Robert Spector tells more about Frederick & Nelson:
``It was where little girls learned to be ladies, where little boys bought their first suits. . . It's part of Seattle's lifestyle.''
Frederick's is turning 100 and having a downtown block party at noon Thursday to prove it.
Spector, a Seattle free-lance business writer who is regional correspondent for Fairchild Publications, which includes Women's Wear Daily, has just completed ``More Than a Store: Frederick & Nelson 1890-1990.'' It's a work commissioned by the company to celebrate the event, and to talk about all those years.

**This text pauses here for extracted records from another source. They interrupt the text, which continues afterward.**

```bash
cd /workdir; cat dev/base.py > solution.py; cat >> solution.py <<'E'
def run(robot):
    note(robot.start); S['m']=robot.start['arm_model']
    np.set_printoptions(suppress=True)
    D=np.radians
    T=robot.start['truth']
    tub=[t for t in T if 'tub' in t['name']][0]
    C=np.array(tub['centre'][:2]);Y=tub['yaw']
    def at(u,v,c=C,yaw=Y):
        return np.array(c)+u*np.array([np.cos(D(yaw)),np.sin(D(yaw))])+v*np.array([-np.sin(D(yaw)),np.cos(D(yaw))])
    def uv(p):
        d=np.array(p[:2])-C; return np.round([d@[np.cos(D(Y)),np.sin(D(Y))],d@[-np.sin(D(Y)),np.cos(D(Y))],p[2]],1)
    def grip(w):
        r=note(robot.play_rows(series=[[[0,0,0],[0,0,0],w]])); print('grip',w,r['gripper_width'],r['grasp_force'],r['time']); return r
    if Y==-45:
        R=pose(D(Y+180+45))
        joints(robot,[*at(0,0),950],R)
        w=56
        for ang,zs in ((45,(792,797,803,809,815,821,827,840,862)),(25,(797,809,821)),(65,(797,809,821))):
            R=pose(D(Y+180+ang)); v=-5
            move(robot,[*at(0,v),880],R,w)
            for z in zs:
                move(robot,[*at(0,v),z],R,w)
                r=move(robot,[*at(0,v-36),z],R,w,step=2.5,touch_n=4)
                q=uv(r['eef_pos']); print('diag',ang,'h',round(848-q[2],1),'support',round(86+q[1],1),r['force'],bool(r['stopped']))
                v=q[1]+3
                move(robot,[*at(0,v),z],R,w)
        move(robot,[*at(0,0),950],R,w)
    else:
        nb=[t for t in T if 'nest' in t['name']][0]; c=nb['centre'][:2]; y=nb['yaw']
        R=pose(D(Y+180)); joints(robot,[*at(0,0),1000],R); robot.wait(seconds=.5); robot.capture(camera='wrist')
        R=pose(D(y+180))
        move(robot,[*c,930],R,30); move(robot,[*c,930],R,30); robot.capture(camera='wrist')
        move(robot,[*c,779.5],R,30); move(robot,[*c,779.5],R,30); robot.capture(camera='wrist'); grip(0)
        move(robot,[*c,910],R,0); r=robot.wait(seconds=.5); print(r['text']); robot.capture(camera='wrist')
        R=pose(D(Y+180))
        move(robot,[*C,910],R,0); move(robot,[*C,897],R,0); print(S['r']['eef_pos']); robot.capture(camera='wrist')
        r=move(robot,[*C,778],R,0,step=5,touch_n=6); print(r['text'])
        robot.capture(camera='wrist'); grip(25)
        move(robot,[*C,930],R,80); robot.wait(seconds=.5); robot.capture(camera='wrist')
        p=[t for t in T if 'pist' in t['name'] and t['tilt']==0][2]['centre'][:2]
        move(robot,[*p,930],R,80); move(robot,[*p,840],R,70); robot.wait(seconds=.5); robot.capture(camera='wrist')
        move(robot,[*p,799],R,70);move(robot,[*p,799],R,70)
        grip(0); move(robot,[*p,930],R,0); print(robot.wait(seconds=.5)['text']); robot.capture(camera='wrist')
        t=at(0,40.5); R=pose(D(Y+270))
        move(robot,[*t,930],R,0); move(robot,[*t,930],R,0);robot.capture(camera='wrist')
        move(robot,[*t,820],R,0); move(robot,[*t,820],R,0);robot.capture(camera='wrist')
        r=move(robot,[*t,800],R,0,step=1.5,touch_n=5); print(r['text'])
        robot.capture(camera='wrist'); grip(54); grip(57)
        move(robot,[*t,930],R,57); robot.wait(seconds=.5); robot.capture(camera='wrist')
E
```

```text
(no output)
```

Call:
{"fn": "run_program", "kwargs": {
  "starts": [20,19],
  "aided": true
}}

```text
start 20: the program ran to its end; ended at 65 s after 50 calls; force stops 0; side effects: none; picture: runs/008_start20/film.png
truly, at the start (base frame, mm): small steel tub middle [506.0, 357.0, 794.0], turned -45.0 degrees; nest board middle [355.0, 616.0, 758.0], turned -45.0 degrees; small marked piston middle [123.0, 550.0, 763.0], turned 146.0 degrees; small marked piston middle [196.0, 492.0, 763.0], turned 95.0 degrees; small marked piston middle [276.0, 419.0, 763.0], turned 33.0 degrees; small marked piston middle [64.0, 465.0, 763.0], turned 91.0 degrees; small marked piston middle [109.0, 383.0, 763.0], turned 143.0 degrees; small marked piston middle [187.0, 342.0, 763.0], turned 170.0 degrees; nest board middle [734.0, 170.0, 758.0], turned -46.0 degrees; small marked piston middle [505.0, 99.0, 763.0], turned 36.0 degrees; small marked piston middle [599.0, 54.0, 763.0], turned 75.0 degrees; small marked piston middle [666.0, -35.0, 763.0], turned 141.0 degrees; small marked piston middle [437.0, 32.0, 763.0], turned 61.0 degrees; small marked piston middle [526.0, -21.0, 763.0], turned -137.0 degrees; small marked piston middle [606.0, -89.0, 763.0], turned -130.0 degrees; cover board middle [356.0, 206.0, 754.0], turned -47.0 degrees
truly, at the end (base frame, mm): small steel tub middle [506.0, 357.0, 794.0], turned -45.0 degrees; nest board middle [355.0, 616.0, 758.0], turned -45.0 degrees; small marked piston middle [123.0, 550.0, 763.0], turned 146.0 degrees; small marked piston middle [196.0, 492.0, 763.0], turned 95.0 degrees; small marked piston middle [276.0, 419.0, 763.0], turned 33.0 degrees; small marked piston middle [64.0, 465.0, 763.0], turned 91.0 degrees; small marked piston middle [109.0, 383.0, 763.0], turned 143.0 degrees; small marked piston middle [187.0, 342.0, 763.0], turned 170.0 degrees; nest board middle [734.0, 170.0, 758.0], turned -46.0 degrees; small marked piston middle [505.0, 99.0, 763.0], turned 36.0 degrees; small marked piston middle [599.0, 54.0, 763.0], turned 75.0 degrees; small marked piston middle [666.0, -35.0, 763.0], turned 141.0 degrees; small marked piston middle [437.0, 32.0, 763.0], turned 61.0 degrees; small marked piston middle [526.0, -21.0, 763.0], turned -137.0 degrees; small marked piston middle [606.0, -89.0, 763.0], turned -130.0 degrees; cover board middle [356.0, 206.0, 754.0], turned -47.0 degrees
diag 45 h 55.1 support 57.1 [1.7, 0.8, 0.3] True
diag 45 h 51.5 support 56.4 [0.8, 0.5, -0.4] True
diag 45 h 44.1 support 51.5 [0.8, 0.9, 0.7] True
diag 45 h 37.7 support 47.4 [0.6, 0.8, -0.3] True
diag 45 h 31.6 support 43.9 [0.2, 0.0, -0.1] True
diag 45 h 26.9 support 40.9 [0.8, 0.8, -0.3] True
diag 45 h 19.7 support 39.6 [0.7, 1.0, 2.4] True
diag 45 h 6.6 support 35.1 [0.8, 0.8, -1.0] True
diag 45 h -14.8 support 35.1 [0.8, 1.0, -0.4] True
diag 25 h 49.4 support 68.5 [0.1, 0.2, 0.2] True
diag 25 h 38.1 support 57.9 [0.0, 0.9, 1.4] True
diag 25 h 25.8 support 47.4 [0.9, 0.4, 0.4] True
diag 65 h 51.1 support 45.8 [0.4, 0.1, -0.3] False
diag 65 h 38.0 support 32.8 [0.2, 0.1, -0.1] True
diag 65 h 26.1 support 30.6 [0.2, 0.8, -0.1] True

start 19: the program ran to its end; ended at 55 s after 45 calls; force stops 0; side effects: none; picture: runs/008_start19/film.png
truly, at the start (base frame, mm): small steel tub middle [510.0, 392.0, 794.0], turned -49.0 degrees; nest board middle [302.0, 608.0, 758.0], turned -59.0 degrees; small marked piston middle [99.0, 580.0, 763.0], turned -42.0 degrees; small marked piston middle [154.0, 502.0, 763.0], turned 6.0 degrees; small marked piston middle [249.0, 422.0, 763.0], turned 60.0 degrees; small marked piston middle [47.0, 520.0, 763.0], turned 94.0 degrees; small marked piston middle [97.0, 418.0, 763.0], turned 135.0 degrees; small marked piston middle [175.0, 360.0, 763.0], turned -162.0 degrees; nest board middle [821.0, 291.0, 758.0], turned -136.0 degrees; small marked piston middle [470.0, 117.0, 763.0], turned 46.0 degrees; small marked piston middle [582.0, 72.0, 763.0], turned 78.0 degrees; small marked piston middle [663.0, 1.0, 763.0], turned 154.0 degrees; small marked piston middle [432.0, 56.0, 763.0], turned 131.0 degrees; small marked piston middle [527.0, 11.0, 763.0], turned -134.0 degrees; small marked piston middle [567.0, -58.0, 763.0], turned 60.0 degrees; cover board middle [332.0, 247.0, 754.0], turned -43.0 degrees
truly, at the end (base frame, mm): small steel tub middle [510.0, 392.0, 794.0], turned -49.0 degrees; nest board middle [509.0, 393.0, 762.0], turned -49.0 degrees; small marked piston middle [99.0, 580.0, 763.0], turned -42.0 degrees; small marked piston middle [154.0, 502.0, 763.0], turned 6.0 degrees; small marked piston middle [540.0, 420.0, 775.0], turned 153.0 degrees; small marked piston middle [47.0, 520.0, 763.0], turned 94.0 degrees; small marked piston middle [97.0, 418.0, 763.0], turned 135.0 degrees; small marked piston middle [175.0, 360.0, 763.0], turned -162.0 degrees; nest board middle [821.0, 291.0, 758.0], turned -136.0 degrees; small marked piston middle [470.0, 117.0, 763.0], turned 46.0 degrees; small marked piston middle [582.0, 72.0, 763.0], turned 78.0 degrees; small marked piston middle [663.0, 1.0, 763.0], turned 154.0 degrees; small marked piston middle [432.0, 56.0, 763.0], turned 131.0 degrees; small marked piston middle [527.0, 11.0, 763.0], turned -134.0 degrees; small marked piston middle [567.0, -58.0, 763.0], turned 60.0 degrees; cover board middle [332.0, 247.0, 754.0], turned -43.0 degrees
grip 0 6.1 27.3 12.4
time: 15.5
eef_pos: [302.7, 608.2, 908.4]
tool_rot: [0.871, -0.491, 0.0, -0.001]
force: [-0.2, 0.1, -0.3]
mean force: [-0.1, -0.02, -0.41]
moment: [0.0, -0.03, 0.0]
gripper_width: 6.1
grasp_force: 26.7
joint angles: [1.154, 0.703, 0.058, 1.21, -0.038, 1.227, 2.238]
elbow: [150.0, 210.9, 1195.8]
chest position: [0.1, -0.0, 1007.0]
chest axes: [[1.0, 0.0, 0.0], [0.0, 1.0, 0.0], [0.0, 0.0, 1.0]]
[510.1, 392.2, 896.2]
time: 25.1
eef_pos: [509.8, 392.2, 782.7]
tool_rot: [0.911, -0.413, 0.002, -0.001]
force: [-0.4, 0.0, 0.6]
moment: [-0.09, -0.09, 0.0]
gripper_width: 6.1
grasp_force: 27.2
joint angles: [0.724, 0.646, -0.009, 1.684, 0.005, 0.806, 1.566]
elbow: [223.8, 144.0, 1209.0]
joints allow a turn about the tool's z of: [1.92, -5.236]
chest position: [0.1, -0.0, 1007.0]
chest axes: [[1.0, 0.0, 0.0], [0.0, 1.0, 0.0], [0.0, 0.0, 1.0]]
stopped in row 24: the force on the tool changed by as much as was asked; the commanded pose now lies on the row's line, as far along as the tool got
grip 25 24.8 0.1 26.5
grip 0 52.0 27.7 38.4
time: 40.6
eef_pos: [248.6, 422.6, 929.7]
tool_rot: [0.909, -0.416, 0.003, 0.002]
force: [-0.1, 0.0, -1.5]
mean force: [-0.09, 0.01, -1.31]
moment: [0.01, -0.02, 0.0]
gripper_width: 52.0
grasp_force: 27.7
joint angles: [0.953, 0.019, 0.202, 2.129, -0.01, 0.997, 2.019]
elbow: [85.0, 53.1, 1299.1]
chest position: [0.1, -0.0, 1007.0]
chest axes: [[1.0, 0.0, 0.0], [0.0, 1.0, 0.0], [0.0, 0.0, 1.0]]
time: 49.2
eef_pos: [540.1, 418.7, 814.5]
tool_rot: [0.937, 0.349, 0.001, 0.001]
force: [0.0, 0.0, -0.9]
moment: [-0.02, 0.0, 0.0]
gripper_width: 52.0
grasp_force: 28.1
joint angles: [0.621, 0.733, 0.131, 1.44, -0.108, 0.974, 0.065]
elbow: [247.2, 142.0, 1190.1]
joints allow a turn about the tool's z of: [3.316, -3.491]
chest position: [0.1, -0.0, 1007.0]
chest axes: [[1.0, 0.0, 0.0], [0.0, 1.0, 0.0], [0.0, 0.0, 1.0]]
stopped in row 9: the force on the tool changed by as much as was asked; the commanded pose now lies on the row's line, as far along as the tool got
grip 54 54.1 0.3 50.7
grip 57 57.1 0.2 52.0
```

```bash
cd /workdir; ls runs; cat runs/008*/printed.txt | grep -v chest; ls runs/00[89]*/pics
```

Spector moved here about a dozen years ago from New York. But his wife, Marybeth, grew up in Seattle.
``Before I knew anything else about the store, she told me how her grandmother used to take her to the Tearoom when she was a little girl.''
The Tearoom (it was established in 1903), with its weekly fashion shows, and the Christmas season, with its elaborate decorations and long lines of children waiting to sit on Santa's lap in the big corner window, are experiences shared by a good many Seattleites.
F&N owner David Sabey says his first memories of the store date from the '40s: of sitting on Santa's lap and of playing in the
kindergarten on the fourth floor while his mother shopped.
Longtime customer Elizabeth McKinley still recalls the day in the '30s when her mother took her to Frederick's to buy her first pair of Mary Janes.
And Gerry Smith, a customer from Tacoma, says she remembers getting lost in the store when she was 4 years old. A staff member bought her an ice-cream cone while someone else looked for her mother.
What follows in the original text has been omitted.